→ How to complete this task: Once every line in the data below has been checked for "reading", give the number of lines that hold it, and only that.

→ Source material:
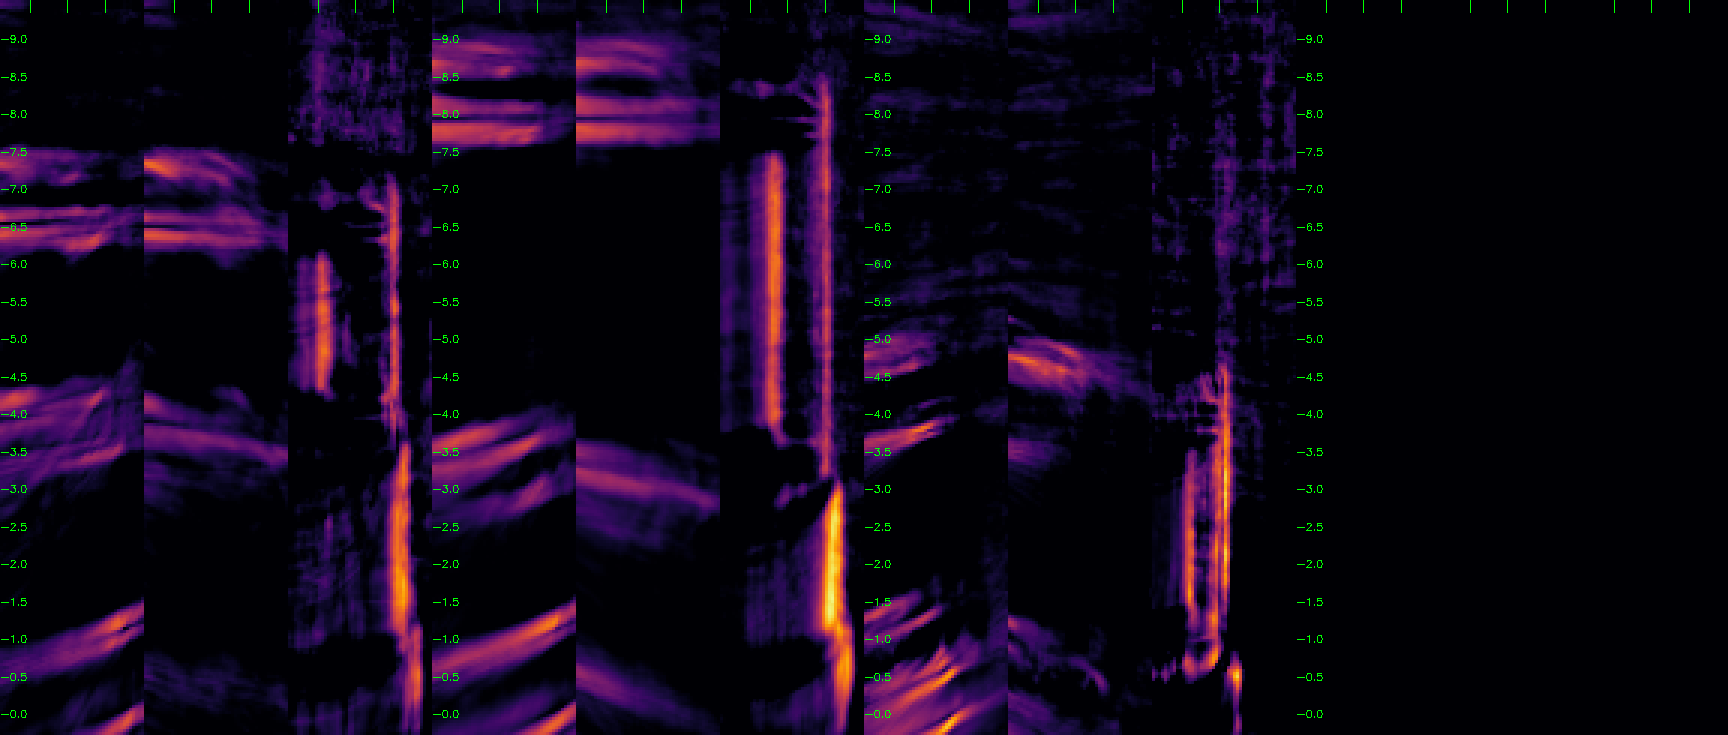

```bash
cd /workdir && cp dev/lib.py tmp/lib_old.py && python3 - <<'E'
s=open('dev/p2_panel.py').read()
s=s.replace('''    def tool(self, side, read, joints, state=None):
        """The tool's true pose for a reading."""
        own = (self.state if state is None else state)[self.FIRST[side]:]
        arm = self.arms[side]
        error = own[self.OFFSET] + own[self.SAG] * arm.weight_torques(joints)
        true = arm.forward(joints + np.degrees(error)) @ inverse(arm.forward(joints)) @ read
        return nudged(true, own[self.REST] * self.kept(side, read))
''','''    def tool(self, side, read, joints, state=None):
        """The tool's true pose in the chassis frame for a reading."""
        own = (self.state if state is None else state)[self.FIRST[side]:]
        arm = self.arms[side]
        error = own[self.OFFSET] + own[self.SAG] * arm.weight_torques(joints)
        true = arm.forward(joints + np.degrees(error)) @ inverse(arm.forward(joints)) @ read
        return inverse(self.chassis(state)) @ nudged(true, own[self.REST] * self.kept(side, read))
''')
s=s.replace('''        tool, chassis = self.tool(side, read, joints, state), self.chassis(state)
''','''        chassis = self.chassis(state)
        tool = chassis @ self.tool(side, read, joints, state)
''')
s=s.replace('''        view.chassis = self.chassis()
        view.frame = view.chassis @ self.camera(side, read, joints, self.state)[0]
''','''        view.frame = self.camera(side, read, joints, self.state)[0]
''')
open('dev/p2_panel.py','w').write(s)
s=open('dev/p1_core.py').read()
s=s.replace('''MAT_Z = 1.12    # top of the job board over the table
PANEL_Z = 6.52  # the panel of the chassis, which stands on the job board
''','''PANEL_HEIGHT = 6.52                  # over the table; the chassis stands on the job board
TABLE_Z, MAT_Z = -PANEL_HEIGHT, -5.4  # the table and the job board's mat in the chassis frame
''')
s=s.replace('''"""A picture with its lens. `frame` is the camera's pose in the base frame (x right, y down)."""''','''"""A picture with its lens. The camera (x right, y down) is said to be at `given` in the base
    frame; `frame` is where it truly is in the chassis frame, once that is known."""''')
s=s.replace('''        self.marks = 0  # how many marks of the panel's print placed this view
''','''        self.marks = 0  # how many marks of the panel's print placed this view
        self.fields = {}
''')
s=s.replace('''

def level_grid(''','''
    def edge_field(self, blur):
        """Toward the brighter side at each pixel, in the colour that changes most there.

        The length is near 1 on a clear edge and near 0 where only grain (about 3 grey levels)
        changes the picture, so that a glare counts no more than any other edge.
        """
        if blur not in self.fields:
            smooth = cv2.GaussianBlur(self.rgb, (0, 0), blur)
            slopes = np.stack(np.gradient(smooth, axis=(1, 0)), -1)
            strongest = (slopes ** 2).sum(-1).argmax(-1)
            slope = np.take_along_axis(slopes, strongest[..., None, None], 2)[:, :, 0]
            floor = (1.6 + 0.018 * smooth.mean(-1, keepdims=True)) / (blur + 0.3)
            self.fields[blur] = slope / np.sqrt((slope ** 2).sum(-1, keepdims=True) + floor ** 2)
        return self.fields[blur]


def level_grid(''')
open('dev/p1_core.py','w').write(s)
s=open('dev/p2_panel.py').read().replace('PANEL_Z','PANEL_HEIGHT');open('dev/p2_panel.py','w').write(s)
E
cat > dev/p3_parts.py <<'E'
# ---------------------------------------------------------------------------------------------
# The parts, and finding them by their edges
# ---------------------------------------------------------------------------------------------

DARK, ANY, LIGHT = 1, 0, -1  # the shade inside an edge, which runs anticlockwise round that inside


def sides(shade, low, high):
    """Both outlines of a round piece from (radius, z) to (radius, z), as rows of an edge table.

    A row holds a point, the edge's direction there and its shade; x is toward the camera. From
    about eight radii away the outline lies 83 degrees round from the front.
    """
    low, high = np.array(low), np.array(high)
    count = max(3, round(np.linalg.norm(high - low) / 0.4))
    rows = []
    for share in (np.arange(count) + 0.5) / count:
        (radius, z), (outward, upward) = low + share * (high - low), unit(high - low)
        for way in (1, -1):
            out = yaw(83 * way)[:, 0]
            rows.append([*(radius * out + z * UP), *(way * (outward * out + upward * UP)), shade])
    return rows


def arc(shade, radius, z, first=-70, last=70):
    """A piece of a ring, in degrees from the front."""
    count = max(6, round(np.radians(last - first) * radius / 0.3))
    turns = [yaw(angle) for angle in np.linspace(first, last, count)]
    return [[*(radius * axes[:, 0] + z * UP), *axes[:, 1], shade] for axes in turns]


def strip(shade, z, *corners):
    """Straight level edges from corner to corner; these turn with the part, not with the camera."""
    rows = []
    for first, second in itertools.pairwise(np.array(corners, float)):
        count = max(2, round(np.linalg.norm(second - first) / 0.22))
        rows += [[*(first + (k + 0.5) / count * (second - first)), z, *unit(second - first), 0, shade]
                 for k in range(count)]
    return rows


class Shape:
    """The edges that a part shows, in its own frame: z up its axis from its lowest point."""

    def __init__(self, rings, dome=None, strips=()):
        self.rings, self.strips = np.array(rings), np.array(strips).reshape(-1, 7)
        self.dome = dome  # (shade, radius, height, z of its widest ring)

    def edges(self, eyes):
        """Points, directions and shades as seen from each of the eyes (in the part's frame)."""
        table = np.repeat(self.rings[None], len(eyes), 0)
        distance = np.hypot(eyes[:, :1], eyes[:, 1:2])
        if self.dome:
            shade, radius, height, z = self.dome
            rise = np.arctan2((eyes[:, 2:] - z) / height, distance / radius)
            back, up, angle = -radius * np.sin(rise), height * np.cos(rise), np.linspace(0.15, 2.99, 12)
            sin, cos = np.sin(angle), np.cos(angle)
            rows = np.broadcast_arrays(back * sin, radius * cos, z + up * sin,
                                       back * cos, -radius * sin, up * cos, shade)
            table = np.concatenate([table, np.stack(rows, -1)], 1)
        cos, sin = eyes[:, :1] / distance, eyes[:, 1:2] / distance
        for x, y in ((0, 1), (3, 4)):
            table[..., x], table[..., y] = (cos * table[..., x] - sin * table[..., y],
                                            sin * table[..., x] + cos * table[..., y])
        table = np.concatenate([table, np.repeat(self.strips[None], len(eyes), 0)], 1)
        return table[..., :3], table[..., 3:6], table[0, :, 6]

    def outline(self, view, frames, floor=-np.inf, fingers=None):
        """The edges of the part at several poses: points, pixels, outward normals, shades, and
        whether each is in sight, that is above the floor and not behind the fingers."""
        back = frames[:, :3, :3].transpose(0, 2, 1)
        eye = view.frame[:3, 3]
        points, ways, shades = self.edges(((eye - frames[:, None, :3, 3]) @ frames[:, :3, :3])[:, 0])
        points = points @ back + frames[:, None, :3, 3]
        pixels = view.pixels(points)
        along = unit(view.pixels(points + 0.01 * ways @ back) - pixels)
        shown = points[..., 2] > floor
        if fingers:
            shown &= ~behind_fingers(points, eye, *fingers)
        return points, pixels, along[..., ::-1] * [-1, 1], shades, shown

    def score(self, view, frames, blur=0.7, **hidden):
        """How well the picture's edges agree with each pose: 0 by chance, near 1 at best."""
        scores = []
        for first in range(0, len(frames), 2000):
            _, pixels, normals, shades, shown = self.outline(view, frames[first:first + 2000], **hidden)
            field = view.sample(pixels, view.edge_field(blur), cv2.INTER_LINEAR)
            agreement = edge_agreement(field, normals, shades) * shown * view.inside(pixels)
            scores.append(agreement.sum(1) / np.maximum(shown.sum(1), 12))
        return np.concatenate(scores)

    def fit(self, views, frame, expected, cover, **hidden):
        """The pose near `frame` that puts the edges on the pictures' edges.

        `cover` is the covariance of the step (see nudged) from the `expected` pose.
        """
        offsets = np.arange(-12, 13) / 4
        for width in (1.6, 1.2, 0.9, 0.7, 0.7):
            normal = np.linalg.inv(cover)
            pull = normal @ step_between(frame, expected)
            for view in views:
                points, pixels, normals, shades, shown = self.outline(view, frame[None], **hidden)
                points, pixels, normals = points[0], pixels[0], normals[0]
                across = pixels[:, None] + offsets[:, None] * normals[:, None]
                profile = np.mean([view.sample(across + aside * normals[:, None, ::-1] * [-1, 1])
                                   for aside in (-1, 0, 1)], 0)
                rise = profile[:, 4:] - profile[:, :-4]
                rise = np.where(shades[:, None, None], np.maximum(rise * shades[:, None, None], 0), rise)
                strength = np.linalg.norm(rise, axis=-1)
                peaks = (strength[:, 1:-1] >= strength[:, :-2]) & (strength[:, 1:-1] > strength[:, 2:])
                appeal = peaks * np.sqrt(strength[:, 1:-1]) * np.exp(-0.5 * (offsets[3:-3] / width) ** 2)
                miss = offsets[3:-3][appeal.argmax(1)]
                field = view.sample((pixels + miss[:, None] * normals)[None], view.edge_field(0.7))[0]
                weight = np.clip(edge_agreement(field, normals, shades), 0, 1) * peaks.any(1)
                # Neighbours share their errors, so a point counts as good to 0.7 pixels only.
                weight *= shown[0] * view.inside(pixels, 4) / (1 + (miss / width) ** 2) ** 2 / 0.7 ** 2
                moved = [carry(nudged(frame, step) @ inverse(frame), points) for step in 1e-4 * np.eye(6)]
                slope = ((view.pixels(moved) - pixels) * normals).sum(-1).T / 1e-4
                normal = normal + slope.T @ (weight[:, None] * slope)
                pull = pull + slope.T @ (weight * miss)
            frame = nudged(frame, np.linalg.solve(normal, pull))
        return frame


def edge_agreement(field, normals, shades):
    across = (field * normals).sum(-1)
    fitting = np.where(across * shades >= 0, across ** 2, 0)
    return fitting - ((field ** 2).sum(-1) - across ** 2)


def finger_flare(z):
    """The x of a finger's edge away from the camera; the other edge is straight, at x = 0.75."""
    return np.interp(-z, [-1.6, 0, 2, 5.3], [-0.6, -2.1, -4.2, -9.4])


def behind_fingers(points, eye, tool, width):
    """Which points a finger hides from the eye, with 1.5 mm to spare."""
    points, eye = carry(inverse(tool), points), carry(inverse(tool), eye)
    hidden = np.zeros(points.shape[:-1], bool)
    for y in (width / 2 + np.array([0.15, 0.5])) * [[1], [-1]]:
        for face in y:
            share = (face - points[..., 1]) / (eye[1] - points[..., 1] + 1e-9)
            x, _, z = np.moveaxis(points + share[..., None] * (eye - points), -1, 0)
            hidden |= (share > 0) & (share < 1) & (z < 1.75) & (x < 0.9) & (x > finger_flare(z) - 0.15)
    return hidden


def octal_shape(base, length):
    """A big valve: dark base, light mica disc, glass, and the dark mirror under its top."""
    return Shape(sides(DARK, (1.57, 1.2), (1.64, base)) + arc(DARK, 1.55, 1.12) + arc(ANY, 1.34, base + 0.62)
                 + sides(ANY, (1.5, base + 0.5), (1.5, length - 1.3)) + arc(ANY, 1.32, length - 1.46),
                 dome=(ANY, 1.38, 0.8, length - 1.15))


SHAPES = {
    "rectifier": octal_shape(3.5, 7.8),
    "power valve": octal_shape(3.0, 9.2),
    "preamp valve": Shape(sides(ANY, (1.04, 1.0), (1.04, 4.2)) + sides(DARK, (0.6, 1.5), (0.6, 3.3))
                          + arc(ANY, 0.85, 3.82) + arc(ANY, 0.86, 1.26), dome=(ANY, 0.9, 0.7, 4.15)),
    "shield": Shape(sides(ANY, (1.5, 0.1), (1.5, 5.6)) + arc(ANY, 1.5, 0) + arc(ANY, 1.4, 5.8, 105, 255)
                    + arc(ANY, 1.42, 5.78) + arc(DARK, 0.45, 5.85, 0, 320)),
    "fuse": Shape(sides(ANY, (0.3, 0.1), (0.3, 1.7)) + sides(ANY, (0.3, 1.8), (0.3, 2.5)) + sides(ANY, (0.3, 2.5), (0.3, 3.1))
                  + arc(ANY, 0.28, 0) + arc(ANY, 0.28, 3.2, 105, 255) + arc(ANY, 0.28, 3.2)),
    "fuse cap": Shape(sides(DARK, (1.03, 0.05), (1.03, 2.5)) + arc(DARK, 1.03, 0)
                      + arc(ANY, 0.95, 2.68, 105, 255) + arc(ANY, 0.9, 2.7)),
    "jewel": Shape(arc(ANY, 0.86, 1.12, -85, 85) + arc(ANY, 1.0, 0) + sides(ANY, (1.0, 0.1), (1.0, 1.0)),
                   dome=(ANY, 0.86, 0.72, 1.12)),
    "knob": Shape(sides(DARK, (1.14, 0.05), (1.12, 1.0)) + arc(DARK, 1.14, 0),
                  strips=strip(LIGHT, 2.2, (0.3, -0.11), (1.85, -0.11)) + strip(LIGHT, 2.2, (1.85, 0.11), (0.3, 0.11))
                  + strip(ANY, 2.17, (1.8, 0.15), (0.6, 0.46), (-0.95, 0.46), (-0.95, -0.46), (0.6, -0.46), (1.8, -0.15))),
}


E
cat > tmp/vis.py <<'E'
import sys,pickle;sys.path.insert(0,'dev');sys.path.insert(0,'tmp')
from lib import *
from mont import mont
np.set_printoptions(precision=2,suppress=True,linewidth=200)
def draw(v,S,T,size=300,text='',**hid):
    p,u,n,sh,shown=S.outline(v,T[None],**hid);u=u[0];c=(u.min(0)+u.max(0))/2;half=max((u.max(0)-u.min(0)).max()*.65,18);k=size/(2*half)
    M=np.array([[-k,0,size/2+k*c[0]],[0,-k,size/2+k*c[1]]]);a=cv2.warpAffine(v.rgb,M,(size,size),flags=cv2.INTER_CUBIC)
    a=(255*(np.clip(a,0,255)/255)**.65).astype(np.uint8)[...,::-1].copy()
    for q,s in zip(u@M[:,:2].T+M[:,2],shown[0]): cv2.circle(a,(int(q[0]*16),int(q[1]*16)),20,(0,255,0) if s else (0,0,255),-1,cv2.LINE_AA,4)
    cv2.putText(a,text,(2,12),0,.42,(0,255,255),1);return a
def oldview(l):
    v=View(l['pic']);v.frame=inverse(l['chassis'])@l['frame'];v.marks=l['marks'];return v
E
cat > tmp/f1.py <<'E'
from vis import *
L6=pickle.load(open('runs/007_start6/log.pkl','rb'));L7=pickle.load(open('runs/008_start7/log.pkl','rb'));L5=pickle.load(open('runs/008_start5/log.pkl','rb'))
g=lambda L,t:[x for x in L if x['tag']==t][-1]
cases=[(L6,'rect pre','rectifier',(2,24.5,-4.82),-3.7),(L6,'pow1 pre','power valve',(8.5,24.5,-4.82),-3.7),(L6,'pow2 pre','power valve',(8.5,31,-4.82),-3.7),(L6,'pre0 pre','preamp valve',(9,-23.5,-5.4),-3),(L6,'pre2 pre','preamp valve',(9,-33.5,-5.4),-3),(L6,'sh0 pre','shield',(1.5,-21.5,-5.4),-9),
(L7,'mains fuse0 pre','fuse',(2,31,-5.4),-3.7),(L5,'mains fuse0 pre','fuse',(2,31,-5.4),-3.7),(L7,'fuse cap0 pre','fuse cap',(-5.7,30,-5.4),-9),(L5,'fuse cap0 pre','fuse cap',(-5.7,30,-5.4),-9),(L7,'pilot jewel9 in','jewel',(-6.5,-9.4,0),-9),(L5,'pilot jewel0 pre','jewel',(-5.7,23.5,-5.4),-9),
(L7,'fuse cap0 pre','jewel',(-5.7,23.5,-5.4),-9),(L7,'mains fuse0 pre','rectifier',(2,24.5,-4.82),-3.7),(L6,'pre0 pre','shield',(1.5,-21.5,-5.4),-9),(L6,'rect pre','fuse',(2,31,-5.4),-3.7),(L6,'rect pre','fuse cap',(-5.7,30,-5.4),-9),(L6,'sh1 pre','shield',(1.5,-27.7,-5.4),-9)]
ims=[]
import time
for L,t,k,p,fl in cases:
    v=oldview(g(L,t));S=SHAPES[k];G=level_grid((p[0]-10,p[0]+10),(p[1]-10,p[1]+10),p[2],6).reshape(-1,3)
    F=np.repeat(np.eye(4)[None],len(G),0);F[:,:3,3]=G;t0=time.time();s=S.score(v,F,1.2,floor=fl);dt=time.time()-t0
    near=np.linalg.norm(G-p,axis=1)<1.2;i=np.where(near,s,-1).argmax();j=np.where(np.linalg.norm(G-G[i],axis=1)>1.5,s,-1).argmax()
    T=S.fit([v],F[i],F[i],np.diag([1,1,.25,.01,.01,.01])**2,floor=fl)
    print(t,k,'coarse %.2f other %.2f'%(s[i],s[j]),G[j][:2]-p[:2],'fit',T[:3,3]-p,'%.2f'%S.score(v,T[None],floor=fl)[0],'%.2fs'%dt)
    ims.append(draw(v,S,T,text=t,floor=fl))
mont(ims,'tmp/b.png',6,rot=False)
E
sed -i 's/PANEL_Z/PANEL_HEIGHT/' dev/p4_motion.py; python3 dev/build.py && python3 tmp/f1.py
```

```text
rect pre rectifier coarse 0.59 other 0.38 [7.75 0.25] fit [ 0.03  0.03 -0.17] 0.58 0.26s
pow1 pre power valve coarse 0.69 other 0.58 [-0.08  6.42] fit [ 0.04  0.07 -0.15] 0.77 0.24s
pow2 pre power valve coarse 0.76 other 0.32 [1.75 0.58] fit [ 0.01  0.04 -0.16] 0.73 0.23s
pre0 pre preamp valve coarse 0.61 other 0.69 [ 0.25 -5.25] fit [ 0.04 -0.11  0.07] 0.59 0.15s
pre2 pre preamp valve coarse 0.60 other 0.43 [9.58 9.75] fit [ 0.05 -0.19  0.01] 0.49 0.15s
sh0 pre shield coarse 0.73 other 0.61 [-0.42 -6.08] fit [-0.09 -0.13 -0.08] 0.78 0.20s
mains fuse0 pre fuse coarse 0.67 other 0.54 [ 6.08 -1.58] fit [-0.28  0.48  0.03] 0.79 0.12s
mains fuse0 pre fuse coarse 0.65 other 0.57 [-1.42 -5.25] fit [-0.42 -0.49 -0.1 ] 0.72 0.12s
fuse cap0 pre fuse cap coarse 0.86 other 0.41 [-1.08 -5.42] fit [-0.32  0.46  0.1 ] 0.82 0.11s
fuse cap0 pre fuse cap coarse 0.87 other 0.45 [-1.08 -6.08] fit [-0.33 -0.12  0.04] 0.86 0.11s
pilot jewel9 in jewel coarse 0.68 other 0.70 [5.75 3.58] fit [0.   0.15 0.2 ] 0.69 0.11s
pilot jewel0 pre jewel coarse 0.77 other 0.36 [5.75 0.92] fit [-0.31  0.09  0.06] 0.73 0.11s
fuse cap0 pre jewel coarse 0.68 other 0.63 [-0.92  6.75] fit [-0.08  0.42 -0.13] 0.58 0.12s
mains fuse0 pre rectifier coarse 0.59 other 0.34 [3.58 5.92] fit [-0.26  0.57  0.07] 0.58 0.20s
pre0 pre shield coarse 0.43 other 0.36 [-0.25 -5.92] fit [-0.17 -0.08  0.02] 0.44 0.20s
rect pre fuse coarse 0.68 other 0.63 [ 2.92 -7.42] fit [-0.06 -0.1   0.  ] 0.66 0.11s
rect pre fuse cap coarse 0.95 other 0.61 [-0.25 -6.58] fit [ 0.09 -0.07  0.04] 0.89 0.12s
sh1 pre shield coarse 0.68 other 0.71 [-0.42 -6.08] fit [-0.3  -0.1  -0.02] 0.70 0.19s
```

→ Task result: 2